Un cuento Chino: Relata la convivencia entre Roberto y un inmigrante oriental recién llegado a Buenos Aires en busca de un tío, único familiar que tiene vivo. Hasta este fortuito encuentro, la vida de Roberto se hallaba detenida a causa de un duro revés del destino, atendiendo su ferretería de barrio y atrincherado en la soledad de su hogar. Ganadora del Premio Goya 2012 como mejor película.
Domingo 25 de marzo
Cortos de Luz: Una tarde se encuentran cinco pacientes en la sala de espera de un consultorio, y de repente se corta la luz. Lo que los lleva a entablar una conversación que se inicia con comentarios triviales, volviéndose más intimista a medida que pasa el tiempo. Pero, tan imprevistamente como desapareció, la luz vuelve. Y los cinco pacientes vuelven a la realidad y a la compostura.

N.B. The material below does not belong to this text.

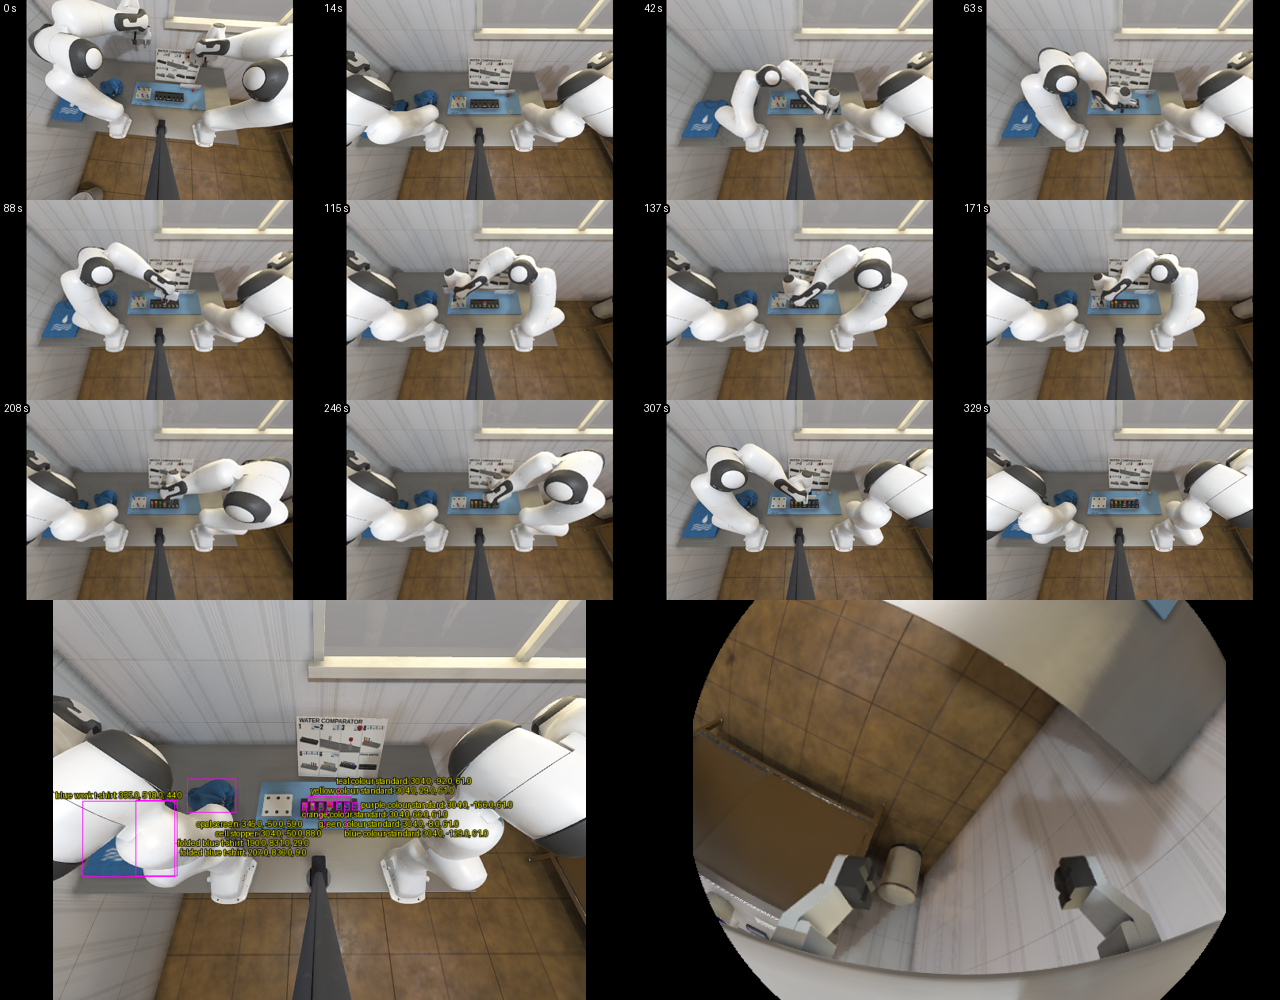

Dulce de Leche: (Premio Movie City a la mejor película argentina dentro del 26º Festival Internacional de Cine de Mar del Plata) Lo primero que viene a la cabeza es, por supuesto, Melody, el emocionante e indeleble relato de amor preadolescente y prohibido que cuarenta años después se mantiene inoxidable, aunque cambiando las afueras de Londres por una localidad alejada del caos porteño. Luis y Anita se conocen un poco casualmente, y en nada de tiempo su relación crece con la misma naturalidad del dulce de leche casero que comparten directamente de los delicados dedos de ella. El de ellos es un mundo propio casi perfecto, y un romance a prueba de todo, capaz de romper amistades e inspirar las traiciones más bajas; y el melodrama anunciado no se hace esperar. Con inocencia pero sin falsa ingenuidad, con determinación pero sin cinismo, la película de Galperin apuesta al relato de iniciación más clásico, apoyándose en la sensualidad incandescente de ella, y en la perfecta espontaneidad de ambos, que le ponen el cuerpo a las escenas de sexo y a los besos adolescentes mejor, más sensible y más cálidamente filmados del cine local contemporáneo.